Vencedor do Oscar de Melhor Roteiro Original em 2014, “Her” (Ela) de Spike Jonze, é uma investigação cirúrgica sobre a solidão do homem moderno, mostrando nossa fragilidade perante relações, e como nos tornamos carentes e ao mesmo tempo, negamos todo tipo de companhia.

Disfarçada em uma trama de ficção científica, que mostra um mundo cinza e poluído contrastando com as cores vibrantes de roupas e apartamentos, “Ela” nos apresenta a Theodore, um homem que acabou de se divorciar, e trabalha “escrevendo” cartas. É interessante notar sua profissão contextualizada dentro do filme: Theodore parece desfrutar de uma sensibilidade única, um talento para descrever o amor, amizade e todos os belíssimos sentimentos humanos, mas ao final do expediente, ele se vê cercado pelo vazio de seu imenso apartamento. Resumindo: ele é uma pessoa solitária.

Foto: Reprodução

Theodore é um retrato do homem que há muito não se vê em algo sério e concreto. Passa noites em salas de bate papo em busca de sexo rápido, em uma constante fuga por algo que não precise de qualquer laço afetivo. Seja o vício em pornografia ou a prisão de aplicativos como Tinder, quanto mais distante de algo real e sério, melhor. Samantha, portanto, se encaixa perfeitamente nessa ilusão.

Homem & Máquina

Ela não tem corpo e muito menos exerce vontade própria. Ou seja, é “perfeita”. É uma caixa vazia onde Theodore pode colocar todas as suas aflições e melhor, como uma inteligência em constante evolução, pode aprender a lidar com isso. É mais ou menos o que muitos procuram quando buscam por alguém: um depósito. E isso obviamente vai culminar em um relacionamento de pessoas emocionalmente dependentes, o que gera ciúmes e coisas do tipo, e em casos mais graves, até mesmo o abuso.

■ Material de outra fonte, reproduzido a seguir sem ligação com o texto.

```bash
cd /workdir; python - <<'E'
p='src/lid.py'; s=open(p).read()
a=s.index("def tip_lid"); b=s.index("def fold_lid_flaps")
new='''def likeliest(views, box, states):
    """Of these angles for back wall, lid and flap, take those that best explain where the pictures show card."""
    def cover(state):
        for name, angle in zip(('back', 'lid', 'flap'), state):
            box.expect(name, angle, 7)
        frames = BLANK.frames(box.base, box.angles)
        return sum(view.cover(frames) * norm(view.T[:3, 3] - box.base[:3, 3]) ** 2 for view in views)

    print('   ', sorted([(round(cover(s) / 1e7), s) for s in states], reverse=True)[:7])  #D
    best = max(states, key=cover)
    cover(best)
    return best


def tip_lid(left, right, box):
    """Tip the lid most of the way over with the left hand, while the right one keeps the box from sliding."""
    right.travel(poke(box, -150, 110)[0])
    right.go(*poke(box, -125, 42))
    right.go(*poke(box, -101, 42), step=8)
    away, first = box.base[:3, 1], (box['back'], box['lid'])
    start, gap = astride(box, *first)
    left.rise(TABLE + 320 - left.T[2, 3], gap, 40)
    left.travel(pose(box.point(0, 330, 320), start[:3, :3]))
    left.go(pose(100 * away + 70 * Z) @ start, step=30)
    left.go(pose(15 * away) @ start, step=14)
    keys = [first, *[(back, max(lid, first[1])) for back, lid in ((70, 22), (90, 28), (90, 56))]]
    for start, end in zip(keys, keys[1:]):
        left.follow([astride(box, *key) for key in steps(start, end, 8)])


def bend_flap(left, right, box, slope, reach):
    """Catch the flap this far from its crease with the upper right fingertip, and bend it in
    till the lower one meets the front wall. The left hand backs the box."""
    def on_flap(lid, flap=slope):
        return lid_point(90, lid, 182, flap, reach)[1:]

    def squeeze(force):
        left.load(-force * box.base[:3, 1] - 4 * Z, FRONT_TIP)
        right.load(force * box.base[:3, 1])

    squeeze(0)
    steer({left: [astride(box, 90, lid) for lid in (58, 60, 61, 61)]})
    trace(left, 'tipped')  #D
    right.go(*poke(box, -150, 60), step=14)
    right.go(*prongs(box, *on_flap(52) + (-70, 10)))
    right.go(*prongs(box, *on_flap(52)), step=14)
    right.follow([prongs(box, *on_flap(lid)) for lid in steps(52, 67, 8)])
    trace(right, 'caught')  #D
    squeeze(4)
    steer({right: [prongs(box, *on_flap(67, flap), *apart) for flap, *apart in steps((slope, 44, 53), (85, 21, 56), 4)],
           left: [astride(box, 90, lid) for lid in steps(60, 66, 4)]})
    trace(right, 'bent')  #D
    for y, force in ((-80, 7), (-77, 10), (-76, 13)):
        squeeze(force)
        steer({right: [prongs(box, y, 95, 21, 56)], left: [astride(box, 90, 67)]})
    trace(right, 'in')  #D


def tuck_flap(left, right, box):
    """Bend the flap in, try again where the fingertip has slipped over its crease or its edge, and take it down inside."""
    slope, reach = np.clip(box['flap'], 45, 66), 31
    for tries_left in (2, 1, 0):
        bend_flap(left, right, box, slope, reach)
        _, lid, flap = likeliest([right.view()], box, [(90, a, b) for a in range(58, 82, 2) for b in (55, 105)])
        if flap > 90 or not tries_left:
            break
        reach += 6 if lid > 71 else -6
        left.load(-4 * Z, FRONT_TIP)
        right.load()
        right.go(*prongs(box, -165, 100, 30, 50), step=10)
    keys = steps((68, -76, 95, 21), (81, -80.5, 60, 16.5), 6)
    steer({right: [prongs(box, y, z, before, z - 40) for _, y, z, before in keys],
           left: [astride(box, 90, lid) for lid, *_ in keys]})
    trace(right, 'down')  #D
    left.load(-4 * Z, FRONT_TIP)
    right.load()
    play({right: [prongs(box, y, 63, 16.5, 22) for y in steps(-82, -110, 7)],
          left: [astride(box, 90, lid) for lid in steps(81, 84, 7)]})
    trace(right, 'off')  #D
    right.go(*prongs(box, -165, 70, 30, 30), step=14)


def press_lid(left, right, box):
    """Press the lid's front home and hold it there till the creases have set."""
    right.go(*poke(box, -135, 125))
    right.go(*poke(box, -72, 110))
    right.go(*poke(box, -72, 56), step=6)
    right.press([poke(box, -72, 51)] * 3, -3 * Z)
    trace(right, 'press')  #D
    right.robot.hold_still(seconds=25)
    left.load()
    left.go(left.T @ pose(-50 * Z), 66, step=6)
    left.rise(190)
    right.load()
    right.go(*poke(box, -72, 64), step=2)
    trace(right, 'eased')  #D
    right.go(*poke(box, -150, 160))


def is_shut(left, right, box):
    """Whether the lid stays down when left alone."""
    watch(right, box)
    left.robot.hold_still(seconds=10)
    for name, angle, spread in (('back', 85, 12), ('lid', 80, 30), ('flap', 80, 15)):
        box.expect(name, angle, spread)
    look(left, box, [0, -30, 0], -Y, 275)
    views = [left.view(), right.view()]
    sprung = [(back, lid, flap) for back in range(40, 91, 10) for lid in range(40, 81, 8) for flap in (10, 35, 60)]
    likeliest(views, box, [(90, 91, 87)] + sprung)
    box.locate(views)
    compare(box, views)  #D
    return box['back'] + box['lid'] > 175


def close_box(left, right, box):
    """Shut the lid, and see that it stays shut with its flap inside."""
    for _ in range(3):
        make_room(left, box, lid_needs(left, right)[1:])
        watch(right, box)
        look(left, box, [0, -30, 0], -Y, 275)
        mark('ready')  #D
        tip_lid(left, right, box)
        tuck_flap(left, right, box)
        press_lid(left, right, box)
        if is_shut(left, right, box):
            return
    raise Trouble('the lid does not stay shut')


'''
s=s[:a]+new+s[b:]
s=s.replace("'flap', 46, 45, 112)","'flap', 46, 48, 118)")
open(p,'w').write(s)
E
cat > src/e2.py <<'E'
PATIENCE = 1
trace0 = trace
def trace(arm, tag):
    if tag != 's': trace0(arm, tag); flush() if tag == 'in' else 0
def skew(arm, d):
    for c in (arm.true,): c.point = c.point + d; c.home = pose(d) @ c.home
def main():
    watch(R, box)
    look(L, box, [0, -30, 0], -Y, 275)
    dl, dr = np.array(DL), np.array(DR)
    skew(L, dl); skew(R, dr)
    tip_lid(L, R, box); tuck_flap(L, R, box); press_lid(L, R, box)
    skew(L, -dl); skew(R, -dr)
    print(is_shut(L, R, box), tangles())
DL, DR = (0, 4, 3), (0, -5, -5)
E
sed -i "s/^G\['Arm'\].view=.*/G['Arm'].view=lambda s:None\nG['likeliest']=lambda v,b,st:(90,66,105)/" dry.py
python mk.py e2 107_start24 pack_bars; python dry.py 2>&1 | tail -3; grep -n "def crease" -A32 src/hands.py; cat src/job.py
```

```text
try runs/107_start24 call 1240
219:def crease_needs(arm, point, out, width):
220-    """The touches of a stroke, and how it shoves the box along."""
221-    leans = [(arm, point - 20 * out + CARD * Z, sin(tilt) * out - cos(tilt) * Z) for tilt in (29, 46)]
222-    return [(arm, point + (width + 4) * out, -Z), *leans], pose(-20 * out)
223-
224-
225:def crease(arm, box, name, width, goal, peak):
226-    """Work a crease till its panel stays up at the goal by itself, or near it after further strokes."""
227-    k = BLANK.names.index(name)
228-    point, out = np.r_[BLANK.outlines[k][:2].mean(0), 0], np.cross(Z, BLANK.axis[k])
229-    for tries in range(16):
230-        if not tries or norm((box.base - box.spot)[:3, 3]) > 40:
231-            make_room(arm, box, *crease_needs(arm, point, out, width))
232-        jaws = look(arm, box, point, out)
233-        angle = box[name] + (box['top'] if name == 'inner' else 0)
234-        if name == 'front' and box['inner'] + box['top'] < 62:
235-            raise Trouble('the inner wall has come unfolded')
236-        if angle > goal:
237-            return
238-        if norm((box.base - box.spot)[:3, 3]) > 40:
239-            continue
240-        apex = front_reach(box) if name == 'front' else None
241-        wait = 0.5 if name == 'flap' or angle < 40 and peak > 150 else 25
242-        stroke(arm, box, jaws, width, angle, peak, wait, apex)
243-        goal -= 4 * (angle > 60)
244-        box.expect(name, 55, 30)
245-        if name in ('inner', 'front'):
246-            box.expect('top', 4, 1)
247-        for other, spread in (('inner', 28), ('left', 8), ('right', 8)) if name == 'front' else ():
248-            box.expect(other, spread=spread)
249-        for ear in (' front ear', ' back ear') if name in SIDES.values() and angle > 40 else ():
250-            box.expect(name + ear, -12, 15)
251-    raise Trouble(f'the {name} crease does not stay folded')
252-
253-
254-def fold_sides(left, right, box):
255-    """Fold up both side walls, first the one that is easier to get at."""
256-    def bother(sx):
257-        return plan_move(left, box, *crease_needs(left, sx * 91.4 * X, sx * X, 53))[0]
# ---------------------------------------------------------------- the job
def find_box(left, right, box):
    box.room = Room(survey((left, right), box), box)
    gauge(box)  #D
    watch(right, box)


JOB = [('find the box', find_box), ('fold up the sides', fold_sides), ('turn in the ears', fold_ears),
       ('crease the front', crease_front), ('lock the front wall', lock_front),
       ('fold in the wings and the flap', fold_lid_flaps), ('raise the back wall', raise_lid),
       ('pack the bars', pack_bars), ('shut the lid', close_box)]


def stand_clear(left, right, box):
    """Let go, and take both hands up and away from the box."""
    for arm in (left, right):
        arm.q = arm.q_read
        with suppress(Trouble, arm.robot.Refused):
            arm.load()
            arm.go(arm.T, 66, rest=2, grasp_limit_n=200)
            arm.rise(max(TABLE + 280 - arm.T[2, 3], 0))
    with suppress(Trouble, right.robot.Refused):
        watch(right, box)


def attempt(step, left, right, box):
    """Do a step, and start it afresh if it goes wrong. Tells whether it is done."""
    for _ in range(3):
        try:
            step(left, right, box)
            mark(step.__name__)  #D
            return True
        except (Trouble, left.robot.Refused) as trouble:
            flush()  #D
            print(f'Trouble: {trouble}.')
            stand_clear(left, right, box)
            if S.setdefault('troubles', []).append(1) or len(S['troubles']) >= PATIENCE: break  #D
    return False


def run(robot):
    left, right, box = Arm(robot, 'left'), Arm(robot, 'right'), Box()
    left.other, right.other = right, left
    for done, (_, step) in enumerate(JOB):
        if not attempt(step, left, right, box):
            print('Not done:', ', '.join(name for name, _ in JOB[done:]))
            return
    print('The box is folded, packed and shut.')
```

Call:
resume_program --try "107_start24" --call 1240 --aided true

Enquanto Samantha se expande, Theodore se retrai. Enquanto o SO encontra outras inteligências artificiais iguais a ela e parte em uma busca por conhecimento, Theodore é o homem frustrado em busca de tudo, mas desde que esse tudo seja o que ele tem como certo. “Ela”é um filme de uma mensagem simples sobre relacionamentos, mas principalmente sobre solidão. Antes de conhecer o universo é preciso olhar para dentro de si, onde infelizmente não existe linhas de códios que podem ser alteradas.

Conhecer a si mesmo é aceitar onde está o erro, as falhas. Não se arruma um ser humano do dia pra noite, mas o erro fundamental é negar que eles existem. Theodore só poderá existir com alguém quando se resolver consigo mesmo.